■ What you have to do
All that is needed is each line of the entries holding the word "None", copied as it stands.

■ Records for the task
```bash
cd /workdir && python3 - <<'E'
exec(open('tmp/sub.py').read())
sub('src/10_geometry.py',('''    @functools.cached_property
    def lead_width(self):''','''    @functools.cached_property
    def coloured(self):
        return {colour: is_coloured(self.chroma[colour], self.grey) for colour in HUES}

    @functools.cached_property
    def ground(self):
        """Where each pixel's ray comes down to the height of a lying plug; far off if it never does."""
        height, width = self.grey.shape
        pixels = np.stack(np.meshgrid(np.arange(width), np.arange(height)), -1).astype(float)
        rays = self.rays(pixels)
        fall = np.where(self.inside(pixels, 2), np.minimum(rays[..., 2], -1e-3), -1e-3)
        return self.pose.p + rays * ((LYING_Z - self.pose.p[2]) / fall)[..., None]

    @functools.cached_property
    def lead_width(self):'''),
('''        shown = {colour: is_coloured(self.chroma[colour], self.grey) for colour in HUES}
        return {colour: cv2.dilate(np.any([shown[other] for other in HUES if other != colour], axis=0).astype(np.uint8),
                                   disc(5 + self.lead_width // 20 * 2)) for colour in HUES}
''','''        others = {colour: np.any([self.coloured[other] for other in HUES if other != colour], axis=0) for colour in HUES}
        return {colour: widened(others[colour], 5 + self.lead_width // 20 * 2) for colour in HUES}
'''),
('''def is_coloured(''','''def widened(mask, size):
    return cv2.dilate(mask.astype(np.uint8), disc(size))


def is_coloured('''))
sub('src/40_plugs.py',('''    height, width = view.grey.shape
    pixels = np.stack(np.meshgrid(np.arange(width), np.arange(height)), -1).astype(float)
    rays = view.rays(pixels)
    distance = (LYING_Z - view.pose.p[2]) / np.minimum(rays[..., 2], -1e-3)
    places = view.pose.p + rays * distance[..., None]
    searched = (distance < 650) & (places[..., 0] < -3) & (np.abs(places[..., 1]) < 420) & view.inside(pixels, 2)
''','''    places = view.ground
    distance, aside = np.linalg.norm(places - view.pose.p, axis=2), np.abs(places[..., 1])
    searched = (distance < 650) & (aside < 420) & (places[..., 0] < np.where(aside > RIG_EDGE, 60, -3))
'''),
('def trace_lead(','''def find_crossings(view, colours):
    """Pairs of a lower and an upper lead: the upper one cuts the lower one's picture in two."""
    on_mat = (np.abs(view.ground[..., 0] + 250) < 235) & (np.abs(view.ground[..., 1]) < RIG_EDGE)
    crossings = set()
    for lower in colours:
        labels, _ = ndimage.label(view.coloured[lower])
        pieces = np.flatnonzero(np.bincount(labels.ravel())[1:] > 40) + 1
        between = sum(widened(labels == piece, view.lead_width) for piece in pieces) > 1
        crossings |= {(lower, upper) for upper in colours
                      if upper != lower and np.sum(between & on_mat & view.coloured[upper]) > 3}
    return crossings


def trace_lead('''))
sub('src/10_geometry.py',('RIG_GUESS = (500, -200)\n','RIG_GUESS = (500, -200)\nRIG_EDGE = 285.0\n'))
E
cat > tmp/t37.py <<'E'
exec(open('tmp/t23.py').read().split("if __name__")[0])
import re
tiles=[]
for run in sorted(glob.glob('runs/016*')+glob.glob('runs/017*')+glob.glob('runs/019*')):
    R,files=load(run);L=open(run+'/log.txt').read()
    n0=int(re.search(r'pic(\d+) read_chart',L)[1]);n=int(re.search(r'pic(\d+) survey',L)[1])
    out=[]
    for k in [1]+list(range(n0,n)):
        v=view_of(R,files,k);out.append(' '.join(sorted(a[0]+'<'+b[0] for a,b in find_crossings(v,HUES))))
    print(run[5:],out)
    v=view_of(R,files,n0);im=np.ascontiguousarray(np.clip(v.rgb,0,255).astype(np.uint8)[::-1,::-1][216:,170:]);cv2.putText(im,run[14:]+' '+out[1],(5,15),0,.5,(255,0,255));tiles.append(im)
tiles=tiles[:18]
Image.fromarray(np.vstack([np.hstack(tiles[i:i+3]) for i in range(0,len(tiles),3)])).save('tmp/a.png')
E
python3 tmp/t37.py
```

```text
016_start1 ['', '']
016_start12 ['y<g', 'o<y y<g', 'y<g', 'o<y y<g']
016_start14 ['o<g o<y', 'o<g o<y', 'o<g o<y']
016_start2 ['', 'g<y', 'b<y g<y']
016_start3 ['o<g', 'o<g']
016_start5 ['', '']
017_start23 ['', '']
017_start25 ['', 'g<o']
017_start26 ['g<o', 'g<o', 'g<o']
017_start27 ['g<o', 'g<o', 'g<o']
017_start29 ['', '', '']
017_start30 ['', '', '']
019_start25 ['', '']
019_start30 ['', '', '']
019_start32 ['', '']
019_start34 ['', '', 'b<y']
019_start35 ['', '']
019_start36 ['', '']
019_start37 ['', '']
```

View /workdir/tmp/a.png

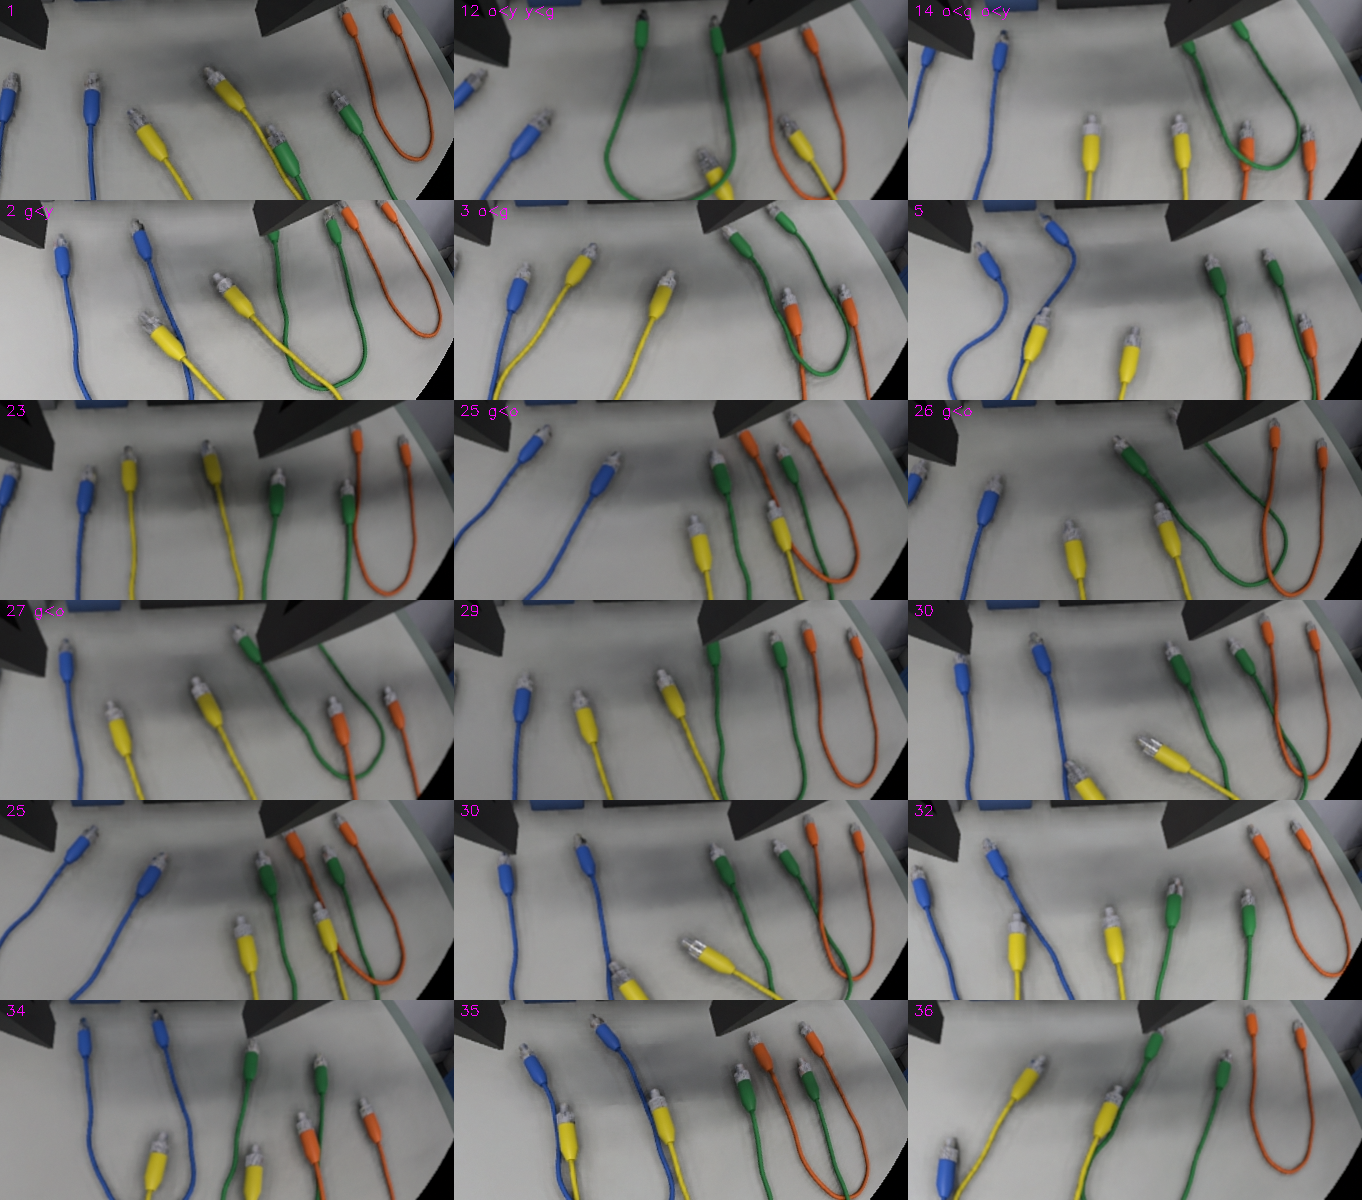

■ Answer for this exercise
        return self.pose.p + rays * ((LYING_Z - self.pose.p[2]) / fall)[..., None]
    places = view.pose.p + rays * distance[..., None]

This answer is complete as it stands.